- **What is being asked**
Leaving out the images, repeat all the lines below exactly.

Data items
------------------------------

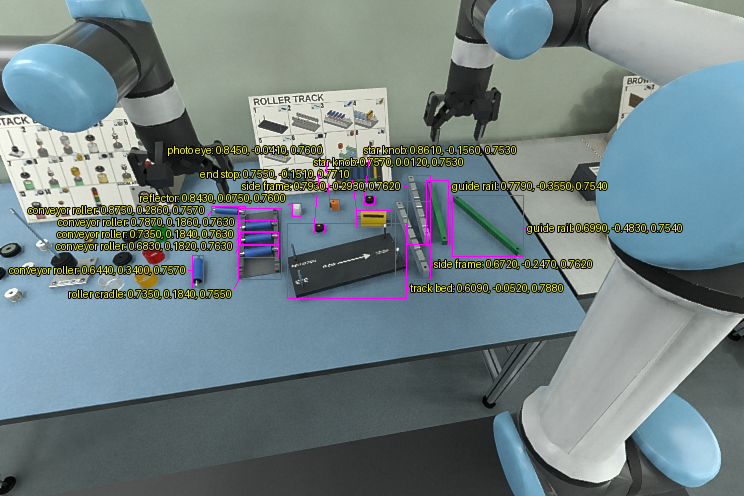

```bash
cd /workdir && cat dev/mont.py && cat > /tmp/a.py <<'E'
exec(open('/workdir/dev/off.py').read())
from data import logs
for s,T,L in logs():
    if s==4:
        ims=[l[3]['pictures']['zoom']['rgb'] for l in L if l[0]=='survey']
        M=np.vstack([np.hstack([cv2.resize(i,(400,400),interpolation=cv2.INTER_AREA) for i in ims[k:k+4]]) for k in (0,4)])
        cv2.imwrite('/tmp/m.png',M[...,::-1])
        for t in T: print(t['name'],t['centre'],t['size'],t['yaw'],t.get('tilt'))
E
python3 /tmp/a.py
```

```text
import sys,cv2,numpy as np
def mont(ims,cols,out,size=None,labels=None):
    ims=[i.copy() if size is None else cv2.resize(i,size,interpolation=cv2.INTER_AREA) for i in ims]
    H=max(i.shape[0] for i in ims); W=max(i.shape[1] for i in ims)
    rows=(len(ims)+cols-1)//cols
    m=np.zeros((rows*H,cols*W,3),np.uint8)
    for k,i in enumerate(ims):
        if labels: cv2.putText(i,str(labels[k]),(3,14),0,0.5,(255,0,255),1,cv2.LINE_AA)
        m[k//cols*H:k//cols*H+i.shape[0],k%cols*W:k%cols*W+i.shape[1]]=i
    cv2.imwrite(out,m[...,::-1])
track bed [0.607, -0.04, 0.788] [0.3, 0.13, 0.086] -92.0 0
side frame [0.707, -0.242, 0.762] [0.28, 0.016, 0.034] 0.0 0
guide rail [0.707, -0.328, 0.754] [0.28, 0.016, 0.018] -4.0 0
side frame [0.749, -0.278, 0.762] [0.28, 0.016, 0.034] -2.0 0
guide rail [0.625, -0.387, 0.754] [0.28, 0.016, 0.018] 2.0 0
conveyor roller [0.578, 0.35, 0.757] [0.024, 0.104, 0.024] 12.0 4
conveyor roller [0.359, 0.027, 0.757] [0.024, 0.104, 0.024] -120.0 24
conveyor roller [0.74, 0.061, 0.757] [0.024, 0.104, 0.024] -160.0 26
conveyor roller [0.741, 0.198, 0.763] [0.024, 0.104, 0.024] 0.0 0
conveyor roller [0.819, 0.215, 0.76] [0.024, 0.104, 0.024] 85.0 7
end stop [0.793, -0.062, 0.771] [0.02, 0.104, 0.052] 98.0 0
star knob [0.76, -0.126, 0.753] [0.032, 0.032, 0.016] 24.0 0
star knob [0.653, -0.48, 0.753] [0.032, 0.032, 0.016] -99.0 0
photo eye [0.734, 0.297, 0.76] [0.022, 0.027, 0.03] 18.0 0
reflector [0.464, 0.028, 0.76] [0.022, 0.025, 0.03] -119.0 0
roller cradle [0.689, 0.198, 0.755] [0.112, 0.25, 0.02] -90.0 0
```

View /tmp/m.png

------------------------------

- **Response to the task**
```bash
cd /workdir && cat dev/mont.py && cat > /tmp/a.py <<'E'
exec(open('/workdir/dev/off.py').read())
from data import logs
for s,T,L in logs():
    if s==4:
        ims=[l[3]['pictures']['zoom']['rgb'] for l in L if l[0]=='survey']
        M=np.vstack([np.hstack([cv2.resize(i,(400,400),interpolation=cv2.INTER_AREA) for i in ims[k:k+4]]) for k in (0,4)])
        cv2.imwrite('/tmp/m.png',M[...,::-1])
        for t in T: print(t['name'],t['centre'],t['size'],t['yaw'],t.get('tilt'))
E
python3 /tmp/a.py
```

```text
import sys,cv2,numpy as np
def mont(ims,cols,out,size=None,labels=None):
    ims=[i.copy() if size is None else cv2.resize(i,size,interpolation=cv2.INTER_AREA) for i in ims]
    H=max(i.shape[0] for i in ims); W=max(i.shape[1] for i in ims)
    rows=(len(ims)+cols-1)//cols
    m=np.zeros((rows*H,cols*W,3),np.uint8)
    for k,i in enumerate(ims):
        if labels: cv2.putText(i,str(labels[k]),(3,14),0,0.5,(255,0,255),1,cv2.LINE_AA)
        m[k//cols*H:k//cols*H+i.shape[0],k%cols*W:k%cols*W+i.shape[1]]=i
    cv2.imwrite(out,m[...,::-1])
track bed [0.607, -0.04, 0.788] [0.3, 0.13, 0.086] -92.0 0
side frame [0.707, -0.242, 0.762] [0.28, 0.016, 0.034] 0.0 0
guide rail [0.707, -0.328, 0.754] [0.28, 0.016, 0.018] -4.0 0
side frame [0.749, -0.278, 0.762] [0.28, 0.016, 0.034] -2.0 0
guide rail [0.625, -0.387, 0.754] [0.28, 0.016, 0.018] 2.0 0
conveyor roller [0.578, 0.35, 0.757] [0.024, 0.104, 0.024] 12.0 4
conveyor roller [0.359, 0.027, 0.757] [0.024, 0.104, 0.024] -120.0 24
conveyor roller [0.74, 0.061, 0.757] [0.024, 0.104, 0.024] -160.0 26
conveyor roller [0.741, 0.198, 0.763] [0.024, 0.104, 0.024] 0.0 0
conveyor roller [0.819, 0.215, 0.76] [0.024, 0.104, 0.024] 85.0 7
end stop [0.793, -0.062, 0.771] [0.02, 0.104, 0.052] 98.0 0
star knob [0.76, -0.126, 0.753] [0.032, 0.032, 0.016] 24.0 0
star knob [0.653, -0.48, 0.753] [0.032, 0.032, 0.016] -99.0 0
photo eye [0.734, 0.297, 0.76] [0.022, 0.027, 0.03] 18.0 0
reflector [0.464, 0.028, 0.76] [0.022, 0.025, 0.03] -119.0 0
roller cradle [0.689, 0.198, 0.755] [0.112, 0.25, 0.02] -90.0 0
```

View /tmp/m.png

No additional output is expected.